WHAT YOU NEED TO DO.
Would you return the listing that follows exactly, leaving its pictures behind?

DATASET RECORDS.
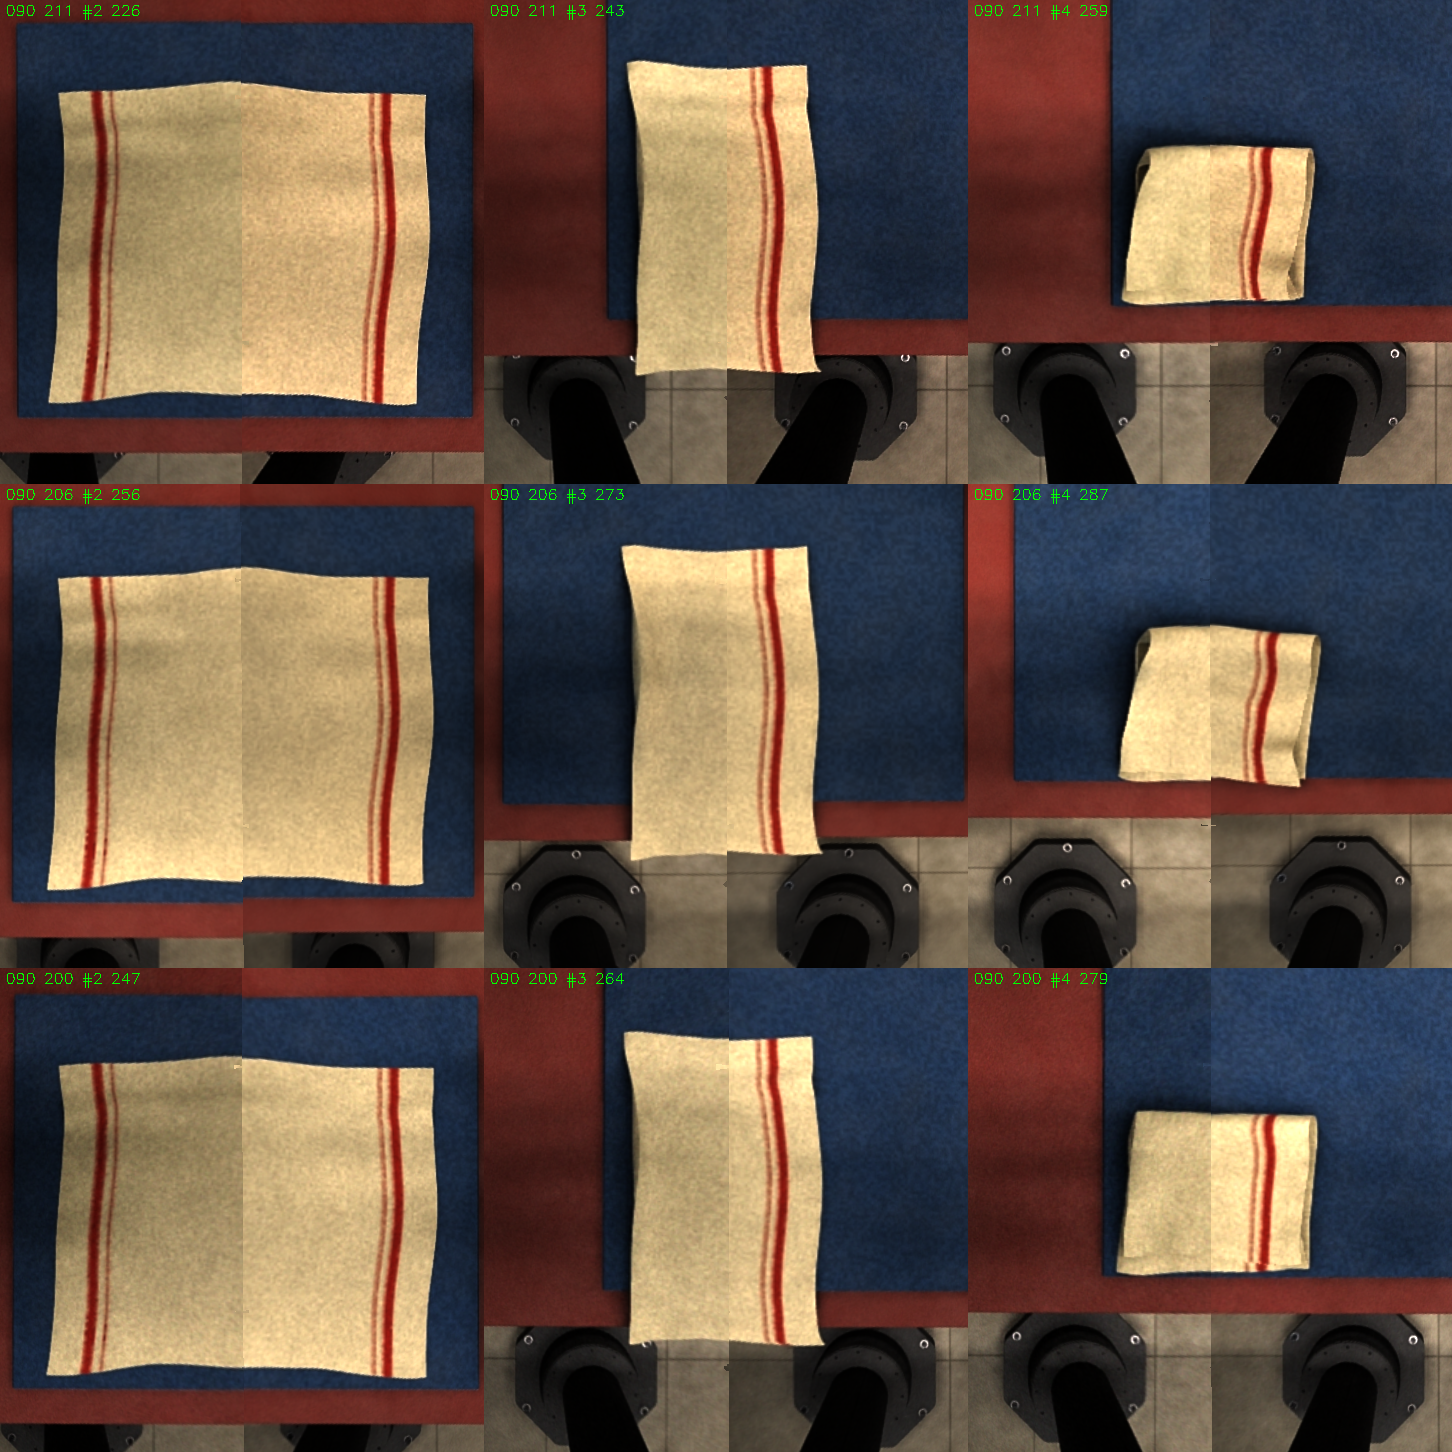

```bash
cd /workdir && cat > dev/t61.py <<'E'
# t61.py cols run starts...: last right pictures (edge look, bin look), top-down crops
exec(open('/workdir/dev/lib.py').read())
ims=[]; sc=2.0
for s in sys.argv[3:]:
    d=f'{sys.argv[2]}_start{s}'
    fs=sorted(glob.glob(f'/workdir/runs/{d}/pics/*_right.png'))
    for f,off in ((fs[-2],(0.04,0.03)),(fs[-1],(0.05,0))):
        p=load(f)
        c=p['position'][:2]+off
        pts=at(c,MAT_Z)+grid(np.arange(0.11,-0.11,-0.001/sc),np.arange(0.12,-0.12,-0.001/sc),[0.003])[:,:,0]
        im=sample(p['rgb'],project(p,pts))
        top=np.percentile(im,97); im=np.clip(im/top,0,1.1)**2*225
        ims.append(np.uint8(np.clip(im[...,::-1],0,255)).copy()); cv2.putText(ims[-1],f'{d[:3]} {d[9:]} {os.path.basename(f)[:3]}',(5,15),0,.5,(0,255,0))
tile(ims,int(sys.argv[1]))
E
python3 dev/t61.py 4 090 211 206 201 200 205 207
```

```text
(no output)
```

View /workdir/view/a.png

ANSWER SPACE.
```bash
cd /workdir && cat > dev/t61.py <<'E'
# t61.py cols run starts...: last right pictures (edge look, bin look), top-down crops
exec(open('/workdir/dev/lib.py').read())
ims=[]; sc=2.0
for s in sys.argv[3:]:
    d=f'{sys.argv[2]}_start{s}'
    fs=sorted(glob.glob(f'/workdir/runs/{d}/pics/*_right.png'))
    for f,off in ((fs[-2],(0.04,0.03)),(fs[-1],(0.05,0))):
        p=load(f)
        c=p['position'][:2]+off
        pts=at(c,MAT_Z)+grid(np.arange(0.11,-0.11,-0.001/sc),np.arange(0.12,-0.12,-0.001/sc),[0.003])[:,:,0]
        im=sample(p['rgb'],project(p,pts))
        top=np.percentile(im,97); im=np.clip(im/top,0,1.1)**2*225
        ims.append(np.uint8(np.clip(im[...,::-1],0,255)).copy()); cv2.putText(ims[-1],f'{d[:3]} {d[9:]} {os.path.basename(f)[:3]}',(5,15),0,.5,(0,255,0))
tile(ims,int(sys.argv[1]))
E
python3 dev/t61.py 4 090 211 206 201 200 205 207
```

```text
(no output)
```

View /workdir/view/a.png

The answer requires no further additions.